I was charged with reckless driving by speed — do I need to hire a lawyer for this?
As a traffic and criminal defense lawyer defending people throughout Northern Virginia courts for many years, I have been asked this question countless times. While some law firms will try to scare you into hiring them immediately by suggesting you are going to jail for up to 12 months, the truly correct answer on whether to retain counsel for a reckless driving is…. “it depends.” It depends on what your concerns and goals are, the facts and evidence and legal issues you may have, your current and future employment concerns, your driving record, in which county your case is, and which judge and prosecutor may be involved in deciding your case.
Therefore, rather than try to give a “one size fits all” answer, I’ll instead discuss several of the more important considerations for anyone who has been given the yellow Virginia Uniform Summons accusing them of “reckless driving.”
These considerations include the following:
- The likelihood you will be found guilty of reckless driving by the judge;
- Assuming you are convicted, what sentence might the court impose in a reckless driving case; and
- Once a conviction is reported to the DMV, what are the DMV consequences (including demerit points, effect on insurance and effect on job).
What are the chances that you will be found guilty of reckless driving?
In deciding whether to hire a lawyer for your reckless driving case, consider the range of outcomes.
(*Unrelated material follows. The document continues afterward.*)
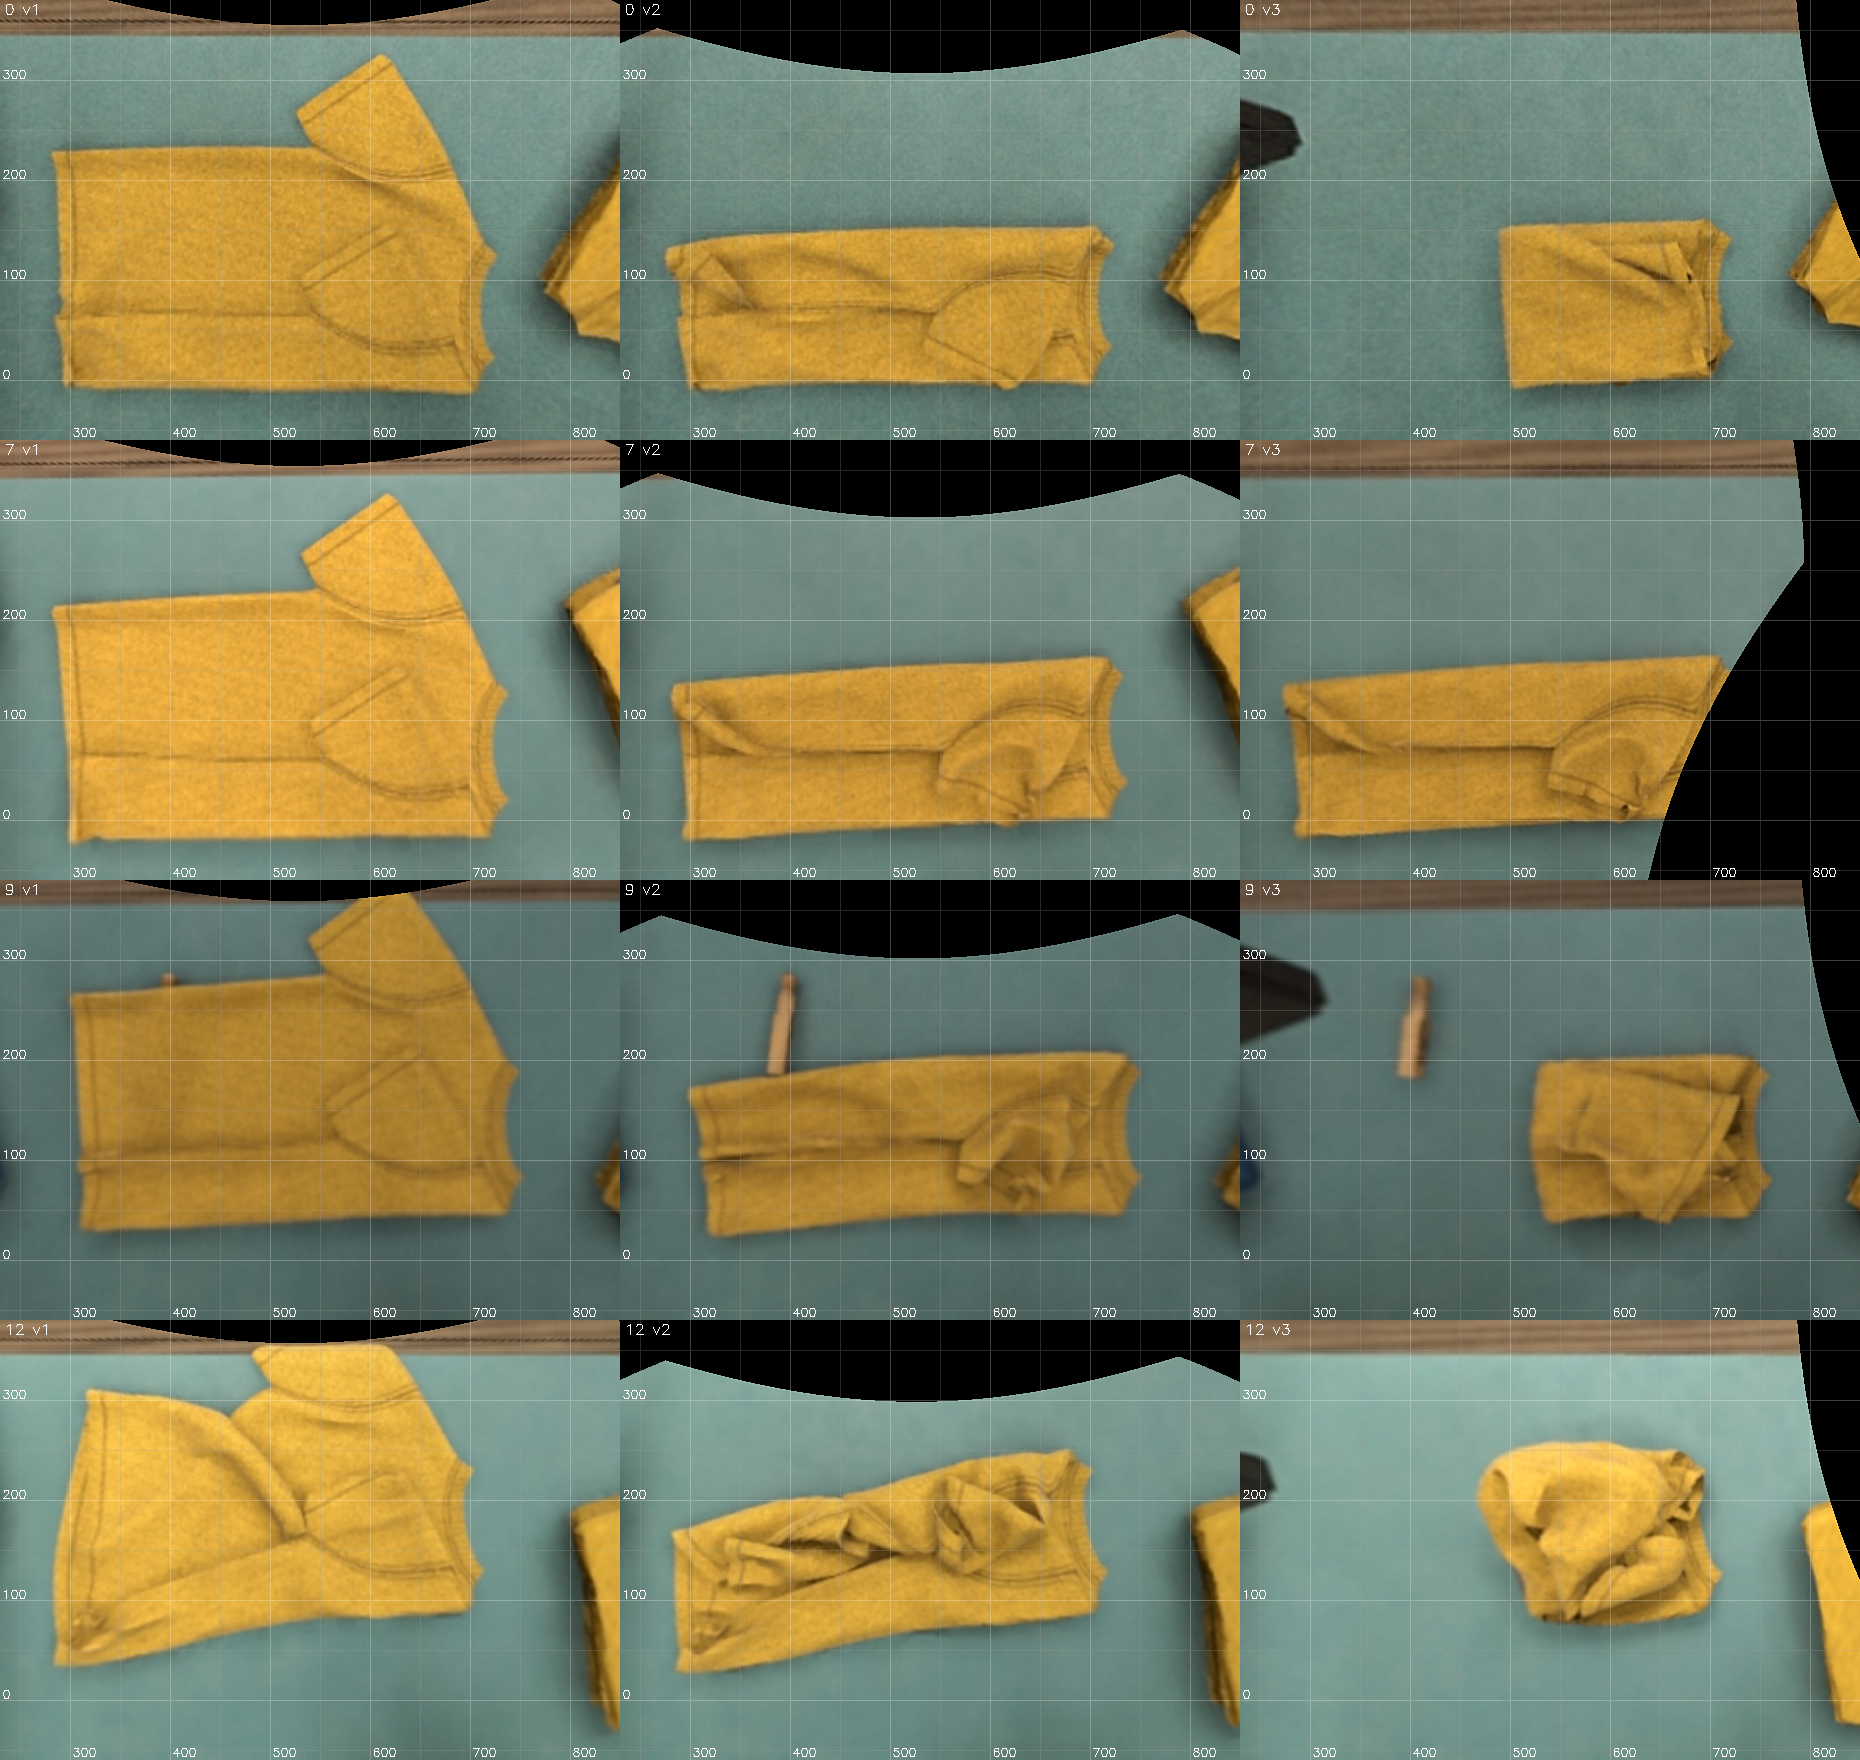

The court could find you “guilty as charged” of reckless driving, or “guilty” of a less serious offense (for example, speeding, failing to obey highway signs or improper driving), or possibly “not guilty” of anything. Any case’s outcome of course depends on its facts, legal issues and evidence.
Do not make the mistake of expecting the judge to dismiss or reduce your case automatically.
Many people have the misconception that the Virginia court will have some traffic court program that you can be ordered into to get a better result. Unlike some other states, Virginia has no statewide statutory first offender program where one can expect to get a dismissal or reduction based on a clean driving record and completion of a driving school. Therefore, don’t think a traffic attorney is unneeded because you expect there’s some traffic school program the court will put you in to avoid a reckless conviction — the fact is that the Code of Virginia does not have any statutory program for reckless driving or speeding cases.
Another wrong assumption is that the judge will have mercy on you and will reduce or dismiss your case.
Perhaps your situation is truly exceptional, and the judge will be moved to treat your case as unique. But the reality of traffic court is that many people have the similar explanations or pleas for mercy, and a judge who hears the same thing repeatedly may not be so moved. Further, what sounds like a reasonable explanation to you might actually backfire. For example, perhaps you think the judge will understand that you didn’t realize how fast you were going because you were distracted by loud kids in your car. However, by highlighting this, a judge might feel compelled to impose greater punishment because driving too fast with kids in the car is worse. An experienced traffic lawyer will have an informed opinion of the best way to present your case.
Also, the outcome is affected to some degree by which county your case is in, as well as which judge you appear before.
The critical point here is that each county is different, and each judge is different. Be cautious of comparing case results with other people — what happened in your friend’s Prince William reckless case may be of little use in predicting what will happen in your Fairfax case. Even within one county, case outcomes can be widely different based on which judge or prosecutor or officer was involved — Fairfax GDC Court has about 10 judges and about 25 prosecutors, each with various views, personalities, and inclinations. Further, certain judges are stricter on reckless speed, while others tend to show more mercy in certain cases. Some judges are more receptive to technical arguments and evidentiary objections, while others may be quicker to accept the officer’s testimony as adequate.
Finally, in some courts, a person representing him/herself (“pro se”) gets the chance to plea bargain with the prosecutor in the hallway before any trial; but in other counties, a pro se defendant has no such chance and instead deals only with the judge.
As a general rule, it’s better to have two bites at the apple (plea negotiate with a prosecutor, and if that does not result in an agreeable compromise, then take the case to the judge). Pro se defendants should be careful in talking with the prosecutor because if the case cannot settle, then anything you said to the prosecutor can be used against you at trial.
As you can see from the above, there are numerous considerations when you ask yourself the first question “what are the chances I can win this?”